To acquire Venturers in any significant number, the registration fee will have to be less than the cost of a pizza and a movie.
While we’re rumoring, scuttle but says there are co-Ed troops being piloted.

But even on an informal basis this is happening. I was manning a station at spring Camporee and saw several patrols is mixed sexes. One or two may have bee ad hoc, but a couple operated well enough that I figured they weren’t segregated OPO.

Our GT hasn't been over 5 at any point since we charted it in 2021. They elect an SPL rather than PL, and male SPL/female SPL share responsibilities they work out between them on opening/closing and planning. On outdoor weekends, they function as their own patrol so if only two attend, they divide all their responsibilities amongst the two (cooking, KP duty, etc.). I too have seen true co-ed units as well though. One unit near me, they had only a single SPL in 2022 for "the two units", and happened to be a girl that was elected.

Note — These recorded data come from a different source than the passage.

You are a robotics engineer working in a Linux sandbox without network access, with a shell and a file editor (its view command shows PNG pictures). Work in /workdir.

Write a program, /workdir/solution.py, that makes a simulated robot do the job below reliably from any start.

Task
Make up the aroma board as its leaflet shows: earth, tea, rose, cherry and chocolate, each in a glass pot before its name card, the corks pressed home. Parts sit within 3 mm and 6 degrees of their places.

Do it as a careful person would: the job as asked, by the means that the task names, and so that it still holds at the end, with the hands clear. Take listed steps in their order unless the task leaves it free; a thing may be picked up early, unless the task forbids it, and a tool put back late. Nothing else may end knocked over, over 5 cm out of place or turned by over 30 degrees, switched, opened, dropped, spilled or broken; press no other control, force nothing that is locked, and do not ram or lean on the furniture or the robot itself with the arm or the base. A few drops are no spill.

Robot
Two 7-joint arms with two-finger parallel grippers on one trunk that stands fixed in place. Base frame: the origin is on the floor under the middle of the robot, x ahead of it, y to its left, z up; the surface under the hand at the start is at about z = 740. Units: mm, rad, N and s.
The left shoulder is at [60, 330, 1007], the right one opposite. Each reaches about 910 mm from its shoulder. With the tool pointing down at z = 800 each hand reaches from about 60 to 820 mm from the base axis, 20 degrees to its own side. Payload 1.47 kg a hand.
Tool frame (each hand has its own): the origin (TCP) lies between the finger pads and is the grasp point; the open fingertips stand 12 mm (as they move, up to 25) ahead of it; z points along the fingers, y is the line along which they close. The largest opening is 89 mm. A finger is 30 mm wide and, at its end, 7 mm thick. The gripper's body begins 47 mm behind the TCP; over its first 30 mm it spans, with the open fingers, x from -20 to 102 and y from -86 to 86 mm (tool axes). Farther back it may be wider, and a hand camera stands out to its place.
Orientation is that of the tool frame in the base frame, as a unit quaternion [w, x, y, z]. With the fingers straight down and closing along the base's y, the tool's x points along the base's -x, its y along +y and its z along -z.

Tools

I used the co-ed Den example in another post  of what these pilots amount to. Our pack had 2 females when that pilot was announced, not in the same age, but had one DL assigned that worked with them together (1 was Bear, the other AoL). Council flat out told the Cubmaster to opt into the pilot, as many other units were already doing it co-ed anyway. These pilots aren't to "discover something new", they are to affirm where others are already going rouge.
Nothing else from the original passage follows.